W sumie to jak pokazano mi tych pięciu aktorów to on podobał mi się najmniej, tak jak użytkowniczce wyżej. Bez doświadczenia i w dodatku jakoś nie urzekał aparycją. Ale się nie załamywałam, bo wierzę Johnowi na słowo. Skoro dostał rolę, musiał być ku temu powód. Wygląd w sumie jakoś mi nie przeszkadza. Jak czytam książkę to dalej mam w głowie swojego własnego Augustusa, myślę że po ekranizacji się to nie zmieni. Jest mój Gus i jest Ansel. Jest książka i jest film. Dwie inne rzeczy. Amen. Z resztą, pogapiłam się już trochę na jego zdjęcia i uważam, że ma coś takiego w sobie, co sprawia, że chce się na niego patrzeć. Jeżeli się postara i faktycznie ma talent aktorski to TFiOS może otworzyć mu drzwi do sporej kariery, bo film i sama postać Watersa ma wielki potencjał. Sprostanie oczekiwaniom fanów będzie ciężkie, ale ja mam po prostu nadzieję, że nie zrobią z tego czegoś w stylu "Now Is Good", które okazało się dla mnie po prostu romansidłem z chorobą w tle i smutnym zakończeniem ( a w dodatku troszkę irytującą bohaterką, ale plus dla twórców, że odeszli od "ideału pełnych stoicyzmu i determinacji chorych, którzy okazując nadludzką siłę, heroicznie walczą z rakiem, nigdy nie narzekają i uśmiechają się do samego końca i tak dalej", cytując Greena.)
Wracając do TFiOS, wierzę w Shailene i Ansela i trzymam za nich oba kciuki, żeby zdołali przenieść na ekran tak wspaniałe postacie jak Hazel i Gus :)
Mi się on właśnie bardzo podoba. Właśnie tak sobie wyobrażałam Gusa. Ze wszystkich kandydatów podobał mi się najbardziej. :)
Mnie również bardzo podoba się Ansel Elgort w tej roli. Poważnie, dawno żaden aktor tak idealnie mi nie pasował do jakiejś postaci. Uwielbiam przystojnego Brentona Thwaitesa, a Nick Robinson jest świetny w "Melissa&Joey", jednak to Ansel jest moim Gusem i cieszę się, że ma tę rolę. Szczerze to bardziej się boję o Shailene- nieco inaczej wyobrażałam sobie Hazel, ale ufam Johnowi.

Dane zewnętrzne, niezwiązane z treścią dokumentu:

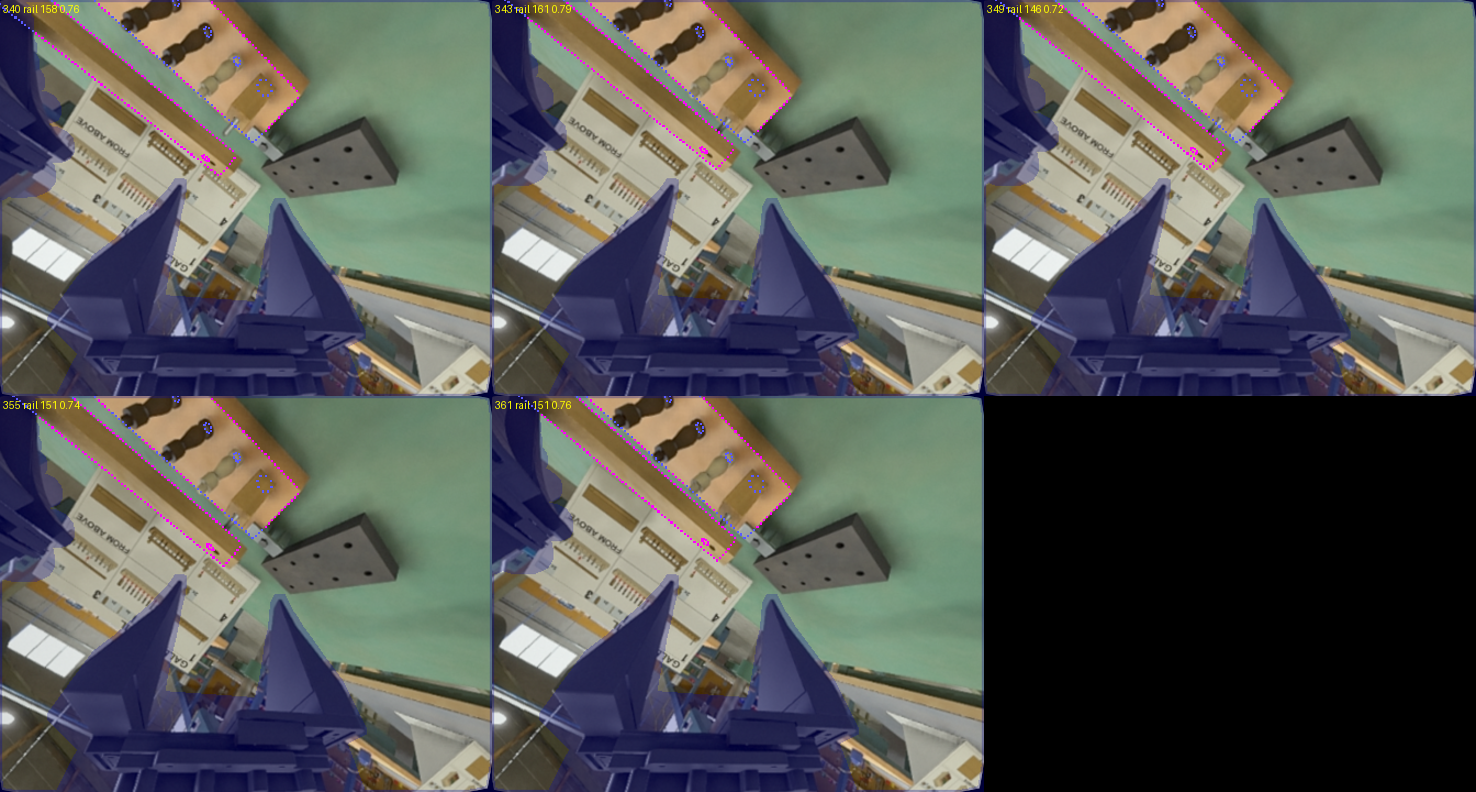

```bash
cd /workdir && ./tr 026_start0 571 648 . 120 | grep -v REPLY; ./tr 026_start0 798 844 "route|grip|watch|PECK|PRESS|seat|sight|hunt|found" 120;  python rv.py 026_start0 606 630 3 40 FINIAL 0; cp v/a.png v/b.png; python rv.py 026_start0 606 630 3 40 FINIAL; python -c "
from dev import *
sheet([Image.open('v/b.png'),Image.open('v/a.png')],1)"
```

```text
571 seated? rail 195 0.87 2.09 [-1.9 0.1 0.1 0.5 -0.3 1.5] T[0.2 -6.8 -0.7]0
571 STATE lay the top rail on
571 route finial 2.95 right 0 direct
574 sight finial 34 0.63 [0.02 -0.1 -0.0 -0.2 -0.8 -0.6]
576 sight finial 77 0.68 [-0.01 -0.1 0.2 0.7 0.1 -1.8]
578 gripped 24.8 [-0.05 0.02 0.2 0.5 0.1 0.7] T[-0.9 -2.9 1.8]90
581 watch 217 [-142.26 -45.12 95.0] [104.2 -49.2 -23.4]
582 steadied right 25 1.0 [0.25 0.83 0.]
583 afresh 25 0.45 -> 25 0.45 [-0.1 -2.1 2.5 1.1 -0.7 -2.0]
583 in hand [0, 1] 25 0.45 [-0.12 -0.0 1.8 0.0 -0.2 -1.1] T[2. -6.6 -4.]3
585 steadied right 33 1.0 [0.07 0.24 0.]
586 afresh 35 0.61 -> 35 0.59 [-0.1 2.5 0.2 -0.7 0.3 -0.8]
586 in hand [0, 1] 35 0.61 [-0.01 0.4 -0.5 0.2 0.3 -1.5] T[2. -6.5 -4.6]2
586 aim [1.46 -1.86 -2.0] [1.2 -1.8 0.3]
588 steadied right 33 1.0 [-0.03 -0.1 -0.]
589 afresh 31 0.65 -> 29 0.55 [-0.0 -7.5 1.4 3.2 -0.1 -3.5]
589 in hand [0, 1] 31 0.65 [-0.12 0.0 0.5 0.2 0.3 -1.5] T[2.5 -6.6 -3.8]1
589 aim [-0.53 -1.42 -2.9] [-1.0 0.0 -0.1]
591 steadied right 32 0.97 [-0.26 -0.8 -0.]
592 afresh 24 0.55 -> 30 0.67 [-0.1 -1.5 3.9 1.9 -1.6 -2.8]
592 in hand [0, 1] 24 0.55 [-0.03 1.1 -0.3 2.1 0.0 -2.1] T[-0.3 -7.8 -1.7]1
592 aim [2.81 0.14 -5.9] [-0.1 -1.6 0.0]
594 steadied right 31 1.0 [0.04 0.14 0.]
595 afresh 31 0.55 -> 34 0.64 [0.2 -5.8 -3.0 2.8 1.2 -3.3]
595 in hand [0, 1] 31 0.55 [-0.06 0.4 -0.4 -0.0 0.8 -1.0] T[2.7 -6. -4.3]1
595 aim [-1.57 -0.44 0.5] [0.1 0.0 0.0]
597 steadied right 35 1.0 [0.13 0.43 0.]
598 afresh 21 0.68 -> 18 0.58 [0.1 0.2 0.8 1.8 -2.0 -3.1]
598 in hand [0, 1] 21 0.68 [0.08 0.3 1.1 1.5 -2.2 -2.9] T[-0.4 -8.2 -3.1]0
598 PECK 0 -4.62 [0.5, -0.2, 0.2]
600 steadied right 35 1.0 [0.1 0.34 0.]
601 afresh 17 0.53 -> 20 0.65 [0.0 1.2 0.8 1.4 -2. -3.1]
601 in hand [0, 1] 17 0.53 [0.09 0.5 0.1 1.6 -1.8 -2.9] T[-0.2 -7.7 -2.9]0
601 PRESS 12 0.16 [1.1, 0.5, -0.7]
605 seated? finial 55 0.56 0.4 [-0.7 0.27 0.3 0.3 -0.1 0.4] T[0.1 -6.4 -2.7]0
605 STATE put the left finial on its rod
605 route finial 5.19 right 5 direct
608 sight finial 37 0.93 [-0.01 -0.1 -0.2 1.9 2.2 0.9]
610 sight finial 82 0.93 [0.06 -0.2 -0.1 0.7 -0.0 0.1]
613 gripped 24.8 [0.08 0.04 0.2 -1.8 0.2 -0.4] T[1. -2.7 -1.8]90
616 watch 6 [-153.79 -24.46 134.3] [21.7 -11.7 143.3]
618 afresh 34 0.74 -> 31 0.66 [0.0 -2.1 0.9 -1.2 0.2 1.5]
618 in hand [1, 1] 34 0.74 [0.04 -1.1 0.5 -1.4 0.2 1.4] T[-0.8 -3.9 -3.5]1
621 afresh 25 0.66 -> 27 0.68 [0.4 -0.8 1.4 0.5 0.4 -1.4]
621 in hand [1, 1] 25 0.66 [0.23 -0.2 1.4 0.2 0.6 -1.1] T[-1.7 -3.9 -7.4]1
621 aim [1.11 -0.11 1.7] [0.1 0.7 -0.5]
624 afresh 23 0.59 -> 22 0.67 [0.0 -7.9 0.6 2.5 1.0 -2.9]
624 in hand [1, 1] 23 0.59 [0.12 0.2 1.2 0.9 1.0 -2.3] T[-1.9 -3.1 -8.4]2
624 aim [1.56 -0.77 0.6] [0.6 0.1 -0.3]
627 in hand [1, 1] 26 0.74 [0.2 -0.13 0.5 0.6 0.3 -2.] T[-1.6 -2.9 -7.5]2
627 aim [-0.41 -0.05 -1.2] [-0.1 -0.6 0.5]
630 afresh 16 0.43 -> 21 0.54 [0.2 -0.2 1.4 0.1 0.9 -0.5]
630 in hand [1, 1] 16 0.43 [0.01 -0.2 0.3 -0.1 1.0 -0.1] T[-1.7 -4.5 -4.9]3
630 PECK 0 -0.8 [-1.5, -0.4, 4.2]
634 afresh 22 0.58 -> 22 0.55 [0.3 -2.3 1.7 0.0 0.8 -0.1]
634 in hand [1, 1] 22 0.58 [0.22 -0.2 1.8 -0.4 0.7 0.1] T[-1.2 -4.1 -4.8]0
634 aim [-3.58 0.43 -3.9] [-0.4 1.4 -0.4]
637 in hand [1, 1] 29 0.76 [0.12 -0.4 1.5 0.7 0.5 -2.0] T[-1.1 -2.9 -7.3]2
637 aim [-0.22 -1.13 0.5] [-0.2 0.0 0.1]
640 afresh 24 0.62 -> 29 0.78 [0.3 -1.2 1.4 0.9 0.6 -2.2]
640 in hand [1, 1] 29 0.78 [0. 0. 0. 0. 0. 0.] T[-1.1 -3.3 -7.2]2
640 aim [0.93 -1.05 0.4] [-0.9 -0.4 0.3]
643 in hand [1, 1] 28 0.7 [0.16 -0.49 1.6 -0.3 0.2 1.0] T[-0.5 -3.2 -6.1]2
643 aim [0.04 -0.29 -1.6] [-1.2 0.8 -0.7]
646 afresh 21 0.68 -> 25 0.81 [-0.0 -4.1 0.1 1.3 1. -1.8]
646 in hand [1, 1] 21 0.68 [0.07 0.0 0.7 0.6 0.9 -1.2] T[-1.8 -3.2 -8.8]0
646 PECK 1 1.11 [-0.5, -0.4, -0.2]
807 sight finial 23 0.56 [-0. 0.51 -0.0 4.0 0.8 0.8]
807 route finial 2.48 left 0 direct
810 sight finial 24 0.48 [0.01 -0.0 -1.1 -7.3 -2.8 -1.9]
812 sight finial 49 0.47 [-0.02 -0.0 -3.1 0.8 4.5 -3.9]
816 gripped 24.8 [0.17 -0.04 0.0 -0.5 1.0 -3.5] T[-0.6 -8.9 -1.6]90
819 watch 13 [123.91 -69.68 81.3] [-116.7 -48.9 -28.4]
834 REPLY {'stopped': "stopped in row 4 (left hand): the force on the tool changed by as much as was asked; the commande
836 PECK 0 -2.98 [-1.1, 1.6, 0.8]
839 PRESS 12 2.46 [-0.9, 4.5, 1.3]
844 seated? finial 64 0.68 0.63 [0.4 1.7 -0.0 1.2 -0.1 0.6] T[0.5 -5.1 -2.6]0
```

Ale wy jesteście powierzchowni ;/ Ja nie mogę. Obiektywnie? Ansel ma malutkie oczka i dwa kiełki jak wampir ale mi się podoba. Jest przystojny i ma w sobie to wszystko co Augustus. Obejrzyjcie z nim wywiady. On jest wręcz taki sam jak Gus z charakteru jak się tak posłucha i popatrzy. Atrakcyjność to nie tylko wygląd Adonisa. To uśmiech, ton głosu, mowa ciała, charakter, podejście do życia, to jak siebie widzisz i jak się nosisz. Dlatego współczuję laskom, które lecą tylko na wygląd u chłopaka. Po pierwsze dlatego, że muszą bardzo płytko myśleć a po drugie dlatego, że potem też się zawodzą, że on taki gnojek był. Jamiego CB też każdy krytykował bo Jace z TMI był taki boski a według mnie też wyglądał atrakcyjnie jako łowca demonów. Nietypowa uroda to jest duży urok.
Ah zgadzam się z Tobą :) szczególnie po obejrzeniu fragmentu filmu kiedy Gus zaprasza Hazel Grace na film utwierdzam się w przekonaniu, że Ansel pasuje do tej roli jak ulał- właśnie dzięki gestom i spojrzeniom ;)
Mnie tam sie podobaja wszyscy.
Moze nie wygladaja w 100% tak jak sobie to wyobrazalem, ale jest blisko.
Gdybym mial sie czegos przyczepic, to fakt ze gra go Dafoe, z jednej strony wiem ze dobrze zagra, z drugiej inaczej go sobie wyobrazalem (wyglad).
Jest to drugi alkocholik ktory wyglada inaczej w ksiazce a inaczej w filmie (Tak, mowa o Haymitchu z Igrzysk Smierci), jednak Peter jest blizszy oryginalowi.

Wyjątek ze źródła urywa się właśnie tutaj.